Ik las dat het belangrijkste instrument van de apologetiek, de verdediging van het christendom, de liefde is. Van christenen in de tweede eeuw gold: ze hadden lief, maar werden vervolgd. Het laatste had geen invloed op het eerste. Ze waren niet klein te krijgen, want ze hadden geen keus. Liefde was een nieuwe natuur geworden, het hoorde bij het discipelschap van Christus. Vervolging raakte de martelaren uiteindelijk niet: wij gaan ten hemel in en erven koninkrijken! Het raakte wel de vervolgers: het bloed van de martelaren werd het zaad van de kerk.

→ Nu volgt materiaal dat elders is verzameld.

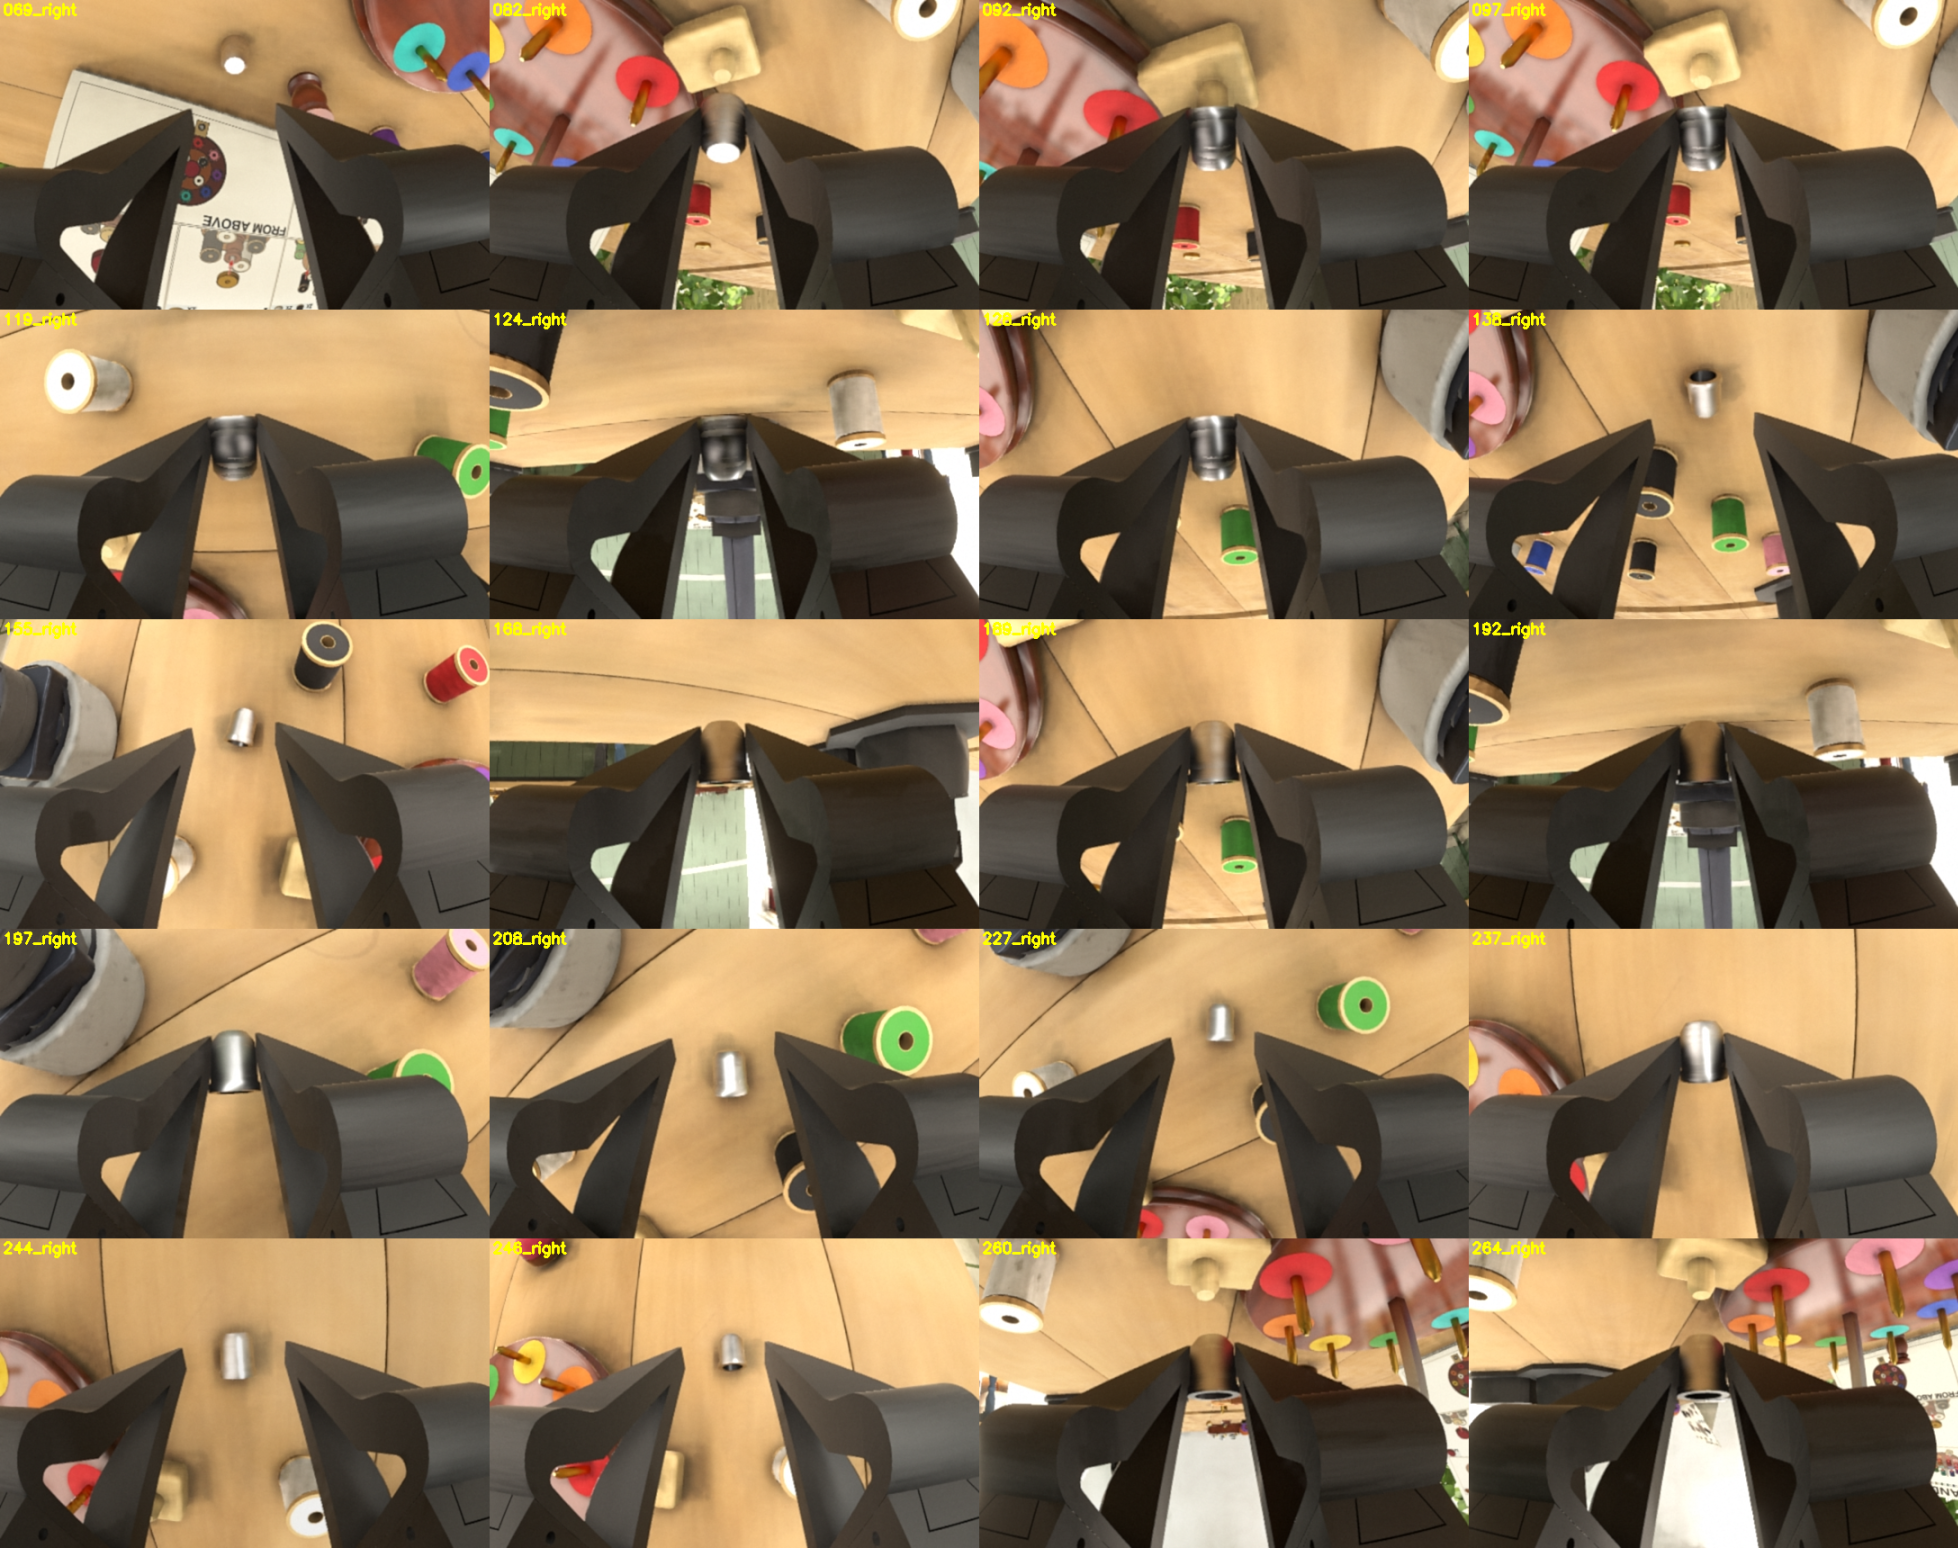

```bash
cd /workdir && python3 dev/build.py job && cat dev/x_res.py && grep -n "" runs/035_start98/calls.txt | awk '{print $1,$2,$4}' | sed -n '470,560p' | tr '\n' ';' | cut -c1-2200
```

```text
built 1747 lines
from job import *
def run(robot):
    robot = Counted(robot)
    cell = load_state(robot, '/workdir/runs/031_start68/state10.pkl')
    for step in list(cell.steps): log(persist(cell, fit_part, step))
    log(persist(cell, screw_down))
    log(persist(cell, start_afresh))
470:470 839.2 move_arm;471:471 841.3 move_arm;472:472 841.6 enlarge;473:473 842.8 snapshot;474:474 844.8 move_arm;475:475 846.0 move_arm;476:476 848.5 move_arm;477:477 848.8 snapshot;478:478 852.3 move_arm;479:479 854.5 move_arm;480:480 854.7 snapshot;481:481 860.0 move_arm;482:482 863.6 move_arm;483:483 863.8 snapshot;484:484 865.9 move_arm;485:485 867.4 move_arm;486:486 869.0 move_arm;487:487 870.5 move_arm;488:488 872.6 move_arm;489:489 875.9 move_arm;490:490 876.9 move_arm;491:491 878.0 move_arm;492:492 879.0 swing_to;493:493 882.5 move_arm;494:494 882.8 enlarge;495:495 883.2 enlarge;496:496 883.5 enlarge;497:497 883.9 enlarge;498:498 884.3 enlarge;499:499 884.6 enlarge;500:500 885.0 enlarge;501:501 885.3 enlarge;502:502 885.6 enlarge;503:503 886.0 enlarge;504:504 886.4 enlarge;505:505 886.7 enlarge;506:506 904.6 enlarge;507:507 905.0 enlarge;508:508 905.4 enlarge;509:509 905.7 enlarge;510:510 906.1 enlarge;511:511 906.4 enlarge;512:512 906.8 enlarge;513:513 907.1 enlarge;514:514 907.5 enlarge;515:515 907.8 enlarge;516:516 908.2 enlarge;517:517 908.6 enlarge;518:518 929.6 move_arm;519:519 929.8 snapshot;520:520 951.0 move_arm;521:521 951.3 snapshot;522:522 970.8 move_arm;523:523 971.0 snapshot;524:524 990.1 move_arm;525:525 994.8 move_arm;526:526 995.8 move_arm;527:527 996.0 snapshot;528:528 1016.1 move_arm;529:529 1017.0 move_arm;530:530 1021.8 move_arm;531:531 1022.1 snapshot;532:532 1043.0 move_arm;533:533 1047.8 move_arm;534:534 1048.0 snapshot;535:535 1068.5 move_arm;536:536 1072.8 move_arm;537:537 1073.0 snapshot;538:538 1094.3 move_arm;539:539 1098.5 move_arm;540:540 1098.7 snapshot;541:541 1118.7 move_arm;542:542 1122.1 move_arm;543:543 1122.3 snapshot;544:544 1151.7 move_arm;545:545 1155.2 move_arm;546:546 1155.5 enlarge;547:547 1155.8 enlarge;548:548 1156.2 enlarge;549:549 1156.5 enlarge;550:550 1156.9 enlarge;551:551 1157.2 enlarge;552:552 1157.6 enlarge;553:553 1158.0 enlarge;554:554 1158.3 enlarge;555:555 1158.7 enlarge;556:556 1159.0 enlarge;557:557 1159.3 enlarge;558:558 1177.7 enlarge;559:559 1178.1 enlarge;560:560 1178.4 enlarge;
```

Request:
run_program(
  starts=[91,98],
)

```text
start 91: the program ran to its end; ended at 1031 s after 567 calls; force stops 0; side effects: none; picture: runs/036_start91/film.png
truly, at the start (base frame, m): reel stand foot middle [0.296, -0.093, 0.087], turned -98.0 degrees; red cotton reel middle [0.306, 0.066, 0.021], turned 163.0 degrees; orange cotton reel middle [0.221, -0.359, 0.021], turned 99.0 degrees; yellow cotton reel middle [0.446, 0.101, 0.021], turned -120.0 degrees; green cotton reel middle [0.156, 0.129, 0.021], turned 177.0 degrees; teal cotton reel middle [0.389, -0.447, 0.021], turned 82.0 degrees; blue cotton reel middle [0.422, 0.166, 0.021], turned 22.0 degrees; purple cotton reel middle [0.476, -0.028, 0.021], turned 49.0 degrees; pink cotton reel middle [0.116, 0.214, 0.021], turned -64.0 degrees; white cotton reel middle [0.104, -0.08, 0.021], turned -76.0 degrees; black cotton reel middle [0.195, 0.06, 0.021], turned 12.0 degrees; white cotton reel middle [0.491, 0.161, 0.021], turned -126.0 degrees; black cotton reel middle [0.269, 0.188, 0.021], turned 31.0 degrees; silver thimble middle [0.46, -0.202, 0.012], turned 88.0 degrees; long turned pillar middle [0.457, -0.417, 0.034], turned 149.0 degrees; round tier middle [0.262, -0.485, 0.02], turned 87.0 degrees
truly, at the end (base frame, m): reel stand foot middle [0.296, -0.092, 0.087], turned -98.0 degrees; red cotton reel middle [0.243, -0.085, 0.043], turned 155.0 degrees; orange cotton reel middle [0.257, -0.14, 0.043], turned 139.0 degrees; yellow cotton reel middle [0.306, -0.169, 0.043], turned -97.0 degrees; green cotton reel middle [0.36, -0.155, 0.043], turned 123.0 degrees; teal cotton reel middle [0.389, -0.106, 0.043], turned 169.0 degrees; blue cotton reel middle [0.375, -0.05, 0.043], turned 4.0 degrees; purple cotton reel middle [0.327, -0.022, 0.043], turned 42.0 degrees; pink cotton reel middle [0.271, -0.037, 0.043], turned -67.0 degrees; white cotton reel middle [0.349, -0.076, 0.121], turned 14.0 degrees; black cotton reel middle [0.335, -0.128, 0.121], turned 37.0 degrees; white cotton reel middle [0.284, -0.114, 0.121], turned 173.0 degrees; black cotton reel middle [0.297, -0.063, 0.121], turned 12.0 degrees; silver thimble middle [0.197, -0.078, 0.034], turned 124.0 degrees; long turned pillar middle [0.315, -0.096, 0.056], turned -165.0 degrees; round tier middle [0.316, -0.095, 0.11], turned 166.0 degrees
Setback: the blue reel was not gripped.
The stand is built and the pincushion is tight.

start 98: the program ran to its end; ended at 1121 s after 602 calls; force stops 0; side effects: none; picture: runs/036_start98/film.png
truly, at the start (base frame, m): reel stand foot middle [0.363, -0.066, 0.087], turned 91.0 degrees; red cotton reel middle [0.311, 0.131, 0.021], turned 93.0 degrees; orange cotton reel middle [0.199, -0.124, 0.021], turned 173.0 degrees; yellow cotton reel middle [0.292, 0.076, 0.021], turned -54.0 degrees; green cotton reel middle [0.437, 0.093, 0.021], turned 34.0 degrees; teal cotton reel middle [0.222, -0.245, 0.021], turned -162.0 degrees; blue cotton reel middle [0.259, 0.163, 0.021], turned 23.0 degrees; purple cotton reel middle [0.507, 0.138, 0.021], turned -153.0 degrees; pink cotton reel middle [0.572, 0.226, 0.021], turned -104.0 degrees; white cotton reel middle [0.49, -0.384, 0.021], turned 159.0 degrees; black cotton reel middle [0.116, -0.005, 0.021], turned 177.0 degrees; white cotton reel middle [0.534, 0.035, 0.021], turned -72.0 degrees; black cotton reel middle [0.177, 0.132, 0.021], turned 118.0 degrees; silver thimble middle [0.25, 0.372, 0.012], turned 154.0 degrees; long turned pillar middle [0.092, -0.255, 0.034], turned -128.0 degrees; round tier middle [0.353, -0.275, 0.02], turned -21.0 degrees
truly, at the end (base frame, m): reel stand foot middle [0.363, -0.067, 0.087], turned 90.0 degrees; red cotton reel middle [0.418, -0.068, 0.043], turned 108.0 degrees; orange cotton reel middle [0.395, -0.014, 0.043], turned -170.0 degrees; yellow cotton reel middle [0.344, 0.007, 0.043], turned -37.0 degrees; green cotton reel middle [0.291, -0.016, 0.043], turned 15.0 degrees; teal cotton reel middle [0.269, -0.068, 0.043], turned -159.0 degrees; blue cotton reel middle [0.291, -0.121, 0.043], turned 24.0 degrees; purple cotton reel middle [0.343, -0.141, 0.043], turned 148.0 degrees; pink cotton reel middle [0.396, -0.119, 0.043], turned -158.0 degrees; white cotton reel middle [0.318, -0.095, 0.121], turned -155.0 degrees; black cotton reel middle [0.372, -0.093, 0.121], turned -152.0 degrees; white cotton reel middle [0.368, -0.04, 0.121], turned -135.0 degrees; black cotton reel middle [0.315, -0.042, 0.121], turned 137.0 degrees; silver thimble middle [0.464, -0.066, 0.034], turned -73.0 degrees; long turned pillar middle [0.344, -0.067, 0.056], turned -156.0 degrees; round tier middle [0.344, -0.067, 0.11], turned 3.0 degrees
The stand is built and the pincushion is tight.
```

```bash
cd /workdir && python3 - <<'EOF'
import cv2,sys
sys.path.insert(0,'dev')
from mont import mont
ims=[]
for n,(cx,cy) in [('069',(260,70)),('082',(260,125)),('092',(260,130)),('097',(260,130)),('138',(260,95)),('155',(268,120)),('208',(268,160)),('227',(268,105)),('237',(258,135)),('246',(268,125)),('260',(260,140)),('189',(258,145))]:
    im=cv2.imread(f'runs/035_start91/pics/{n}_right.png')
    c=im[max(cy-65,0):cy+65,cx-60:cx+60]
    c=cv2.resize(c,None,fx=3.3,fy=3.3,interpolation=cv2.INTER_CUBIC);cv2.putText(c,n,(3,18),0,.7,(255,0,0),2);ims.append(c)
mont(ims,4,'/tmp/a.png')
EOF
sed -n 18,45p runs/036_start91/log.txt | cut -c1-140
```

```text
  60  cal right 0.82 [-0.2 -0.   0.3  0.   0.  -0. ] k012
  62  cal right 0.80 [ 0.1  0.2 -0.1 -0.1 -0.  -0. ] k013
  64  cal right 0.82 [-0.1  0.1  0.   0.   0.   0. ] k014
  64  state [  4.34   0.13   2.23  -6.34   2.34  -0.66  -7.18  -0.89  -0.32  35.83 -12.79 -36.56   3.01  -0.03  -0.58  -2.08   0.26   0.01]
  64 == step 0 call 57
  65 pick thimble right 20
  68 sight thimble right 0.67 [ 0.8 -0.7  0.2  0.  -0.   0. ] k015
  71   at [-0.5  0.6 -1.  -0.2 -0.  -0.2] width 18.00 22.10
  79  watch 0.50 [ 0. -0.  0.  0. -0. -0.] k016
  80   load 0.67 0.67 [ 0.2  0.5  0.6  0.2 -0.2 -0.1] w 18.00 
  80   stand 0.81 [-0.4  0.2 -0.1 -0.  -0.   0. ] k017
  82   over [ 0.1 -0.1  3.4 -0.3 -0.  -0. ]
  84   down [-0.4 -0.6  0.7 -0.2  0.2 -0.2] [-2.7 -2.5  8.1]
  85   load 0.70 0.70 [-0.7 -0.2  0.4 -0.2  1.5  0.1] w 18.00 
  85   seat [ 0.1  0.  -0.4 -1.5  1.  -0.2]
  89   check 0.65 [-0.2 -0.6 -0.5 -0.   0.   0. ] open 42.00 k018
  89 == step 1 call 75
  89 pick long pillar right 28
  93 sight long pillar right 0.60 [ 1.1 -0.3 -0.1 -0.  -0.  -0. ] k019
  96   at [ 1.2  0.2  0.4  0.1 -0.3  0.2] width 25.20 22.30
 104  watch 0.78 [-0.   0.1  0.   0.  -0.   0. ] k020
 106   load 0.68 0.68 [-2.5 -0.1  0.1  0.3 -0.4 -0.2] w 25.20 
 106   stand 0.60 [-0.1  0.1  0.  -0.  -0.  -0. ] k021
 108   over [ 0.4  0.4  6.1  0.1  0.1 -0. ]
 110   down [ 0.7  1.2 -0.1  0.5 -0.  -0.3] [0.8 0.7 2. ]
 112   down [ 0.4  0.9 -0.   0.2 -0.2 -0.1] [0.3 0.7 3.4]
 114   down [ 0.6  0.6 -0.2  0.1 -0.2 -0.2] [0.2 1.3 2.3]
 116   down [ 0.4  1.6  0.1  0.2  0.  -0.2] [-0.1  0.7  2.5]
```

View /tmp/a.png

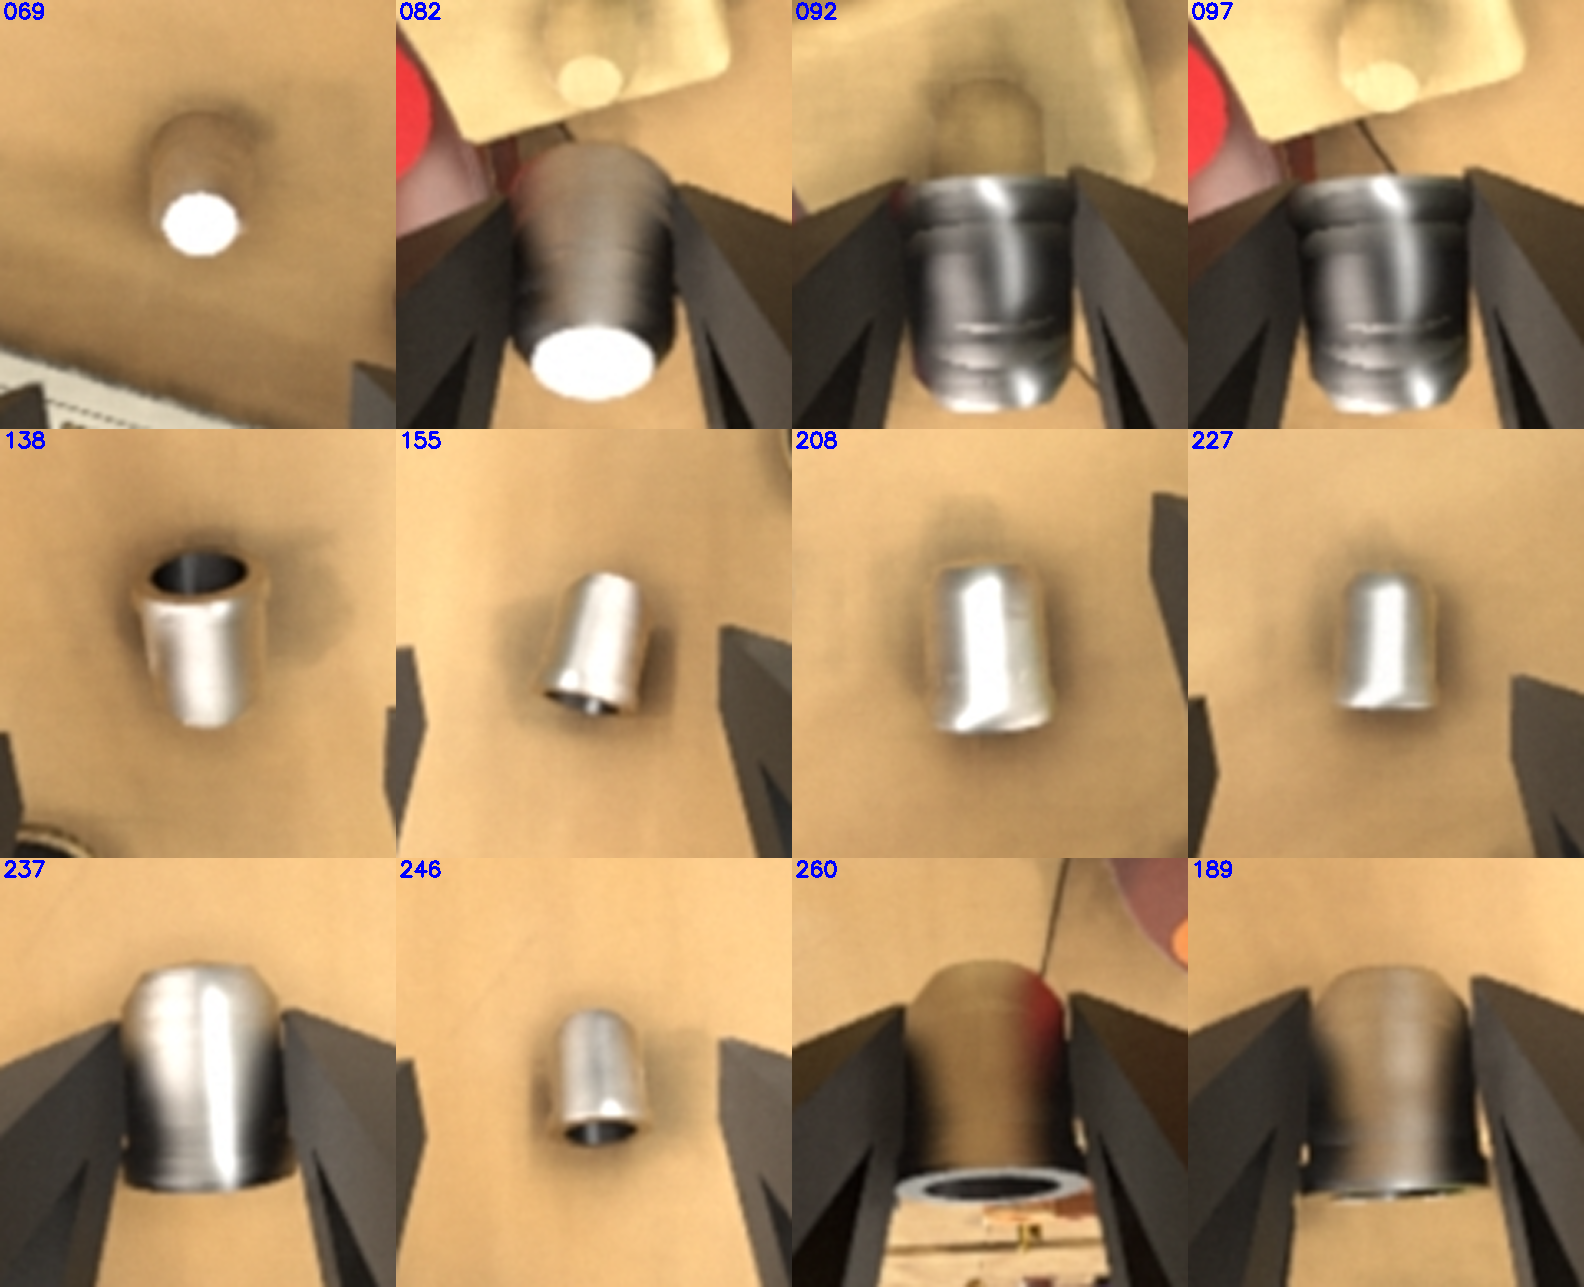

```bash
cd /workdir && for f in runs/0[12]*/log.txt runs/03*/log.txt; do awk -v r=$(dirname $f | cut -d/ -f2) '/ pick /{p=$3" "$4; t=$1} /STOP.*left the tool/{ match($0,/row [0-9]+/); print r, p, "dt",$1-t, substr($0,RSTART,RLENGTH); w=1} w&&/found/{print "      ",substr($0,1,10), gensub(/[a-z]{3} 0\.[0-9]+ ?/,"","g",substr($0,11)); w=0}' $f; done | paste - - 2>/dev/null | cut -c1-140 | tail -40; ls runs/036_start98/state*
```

Zo’n houding heeft gevolgen naar binnen: we moeten elkaar vasthouden, bemoedigen, toerusten. Dáár ligt de waarde van het christelijk onderwijs, van de kerk. Zij vormen geen schuilkelders om te vluchten. Maar plaatsen om te rusten en toegerust te worden. Om daarna, opnieuw, de plaats in de samenleving in te nemen. Christenen vormen het zout der aarde. Zout hoort in de maaltijd, niet ernaast. Dat geeft precies aan hoe en waar God Zijn Kerk wil hebben.
Zijn Kerk. Met een hoofdletter. Niet een club van refo’s die netjes leeft naar vaste regels, maar het kan stellen zonder God. Als liefde ons antwoord op de smaad van de samenleving wordt, dan kan het niet meer dat we onbekeerd voortleven en daar nooit last van hebben. Want een uiterlijk christendom is een schijnvertoning voor de wereld. Daar wordt geen buitenstaander warm van. Laat de nood van onze gezindte vooral de onbekeerlijkheid van refoharten betreffen. Die is wezenlijker dan alle aardse voorrechten bij elkaar.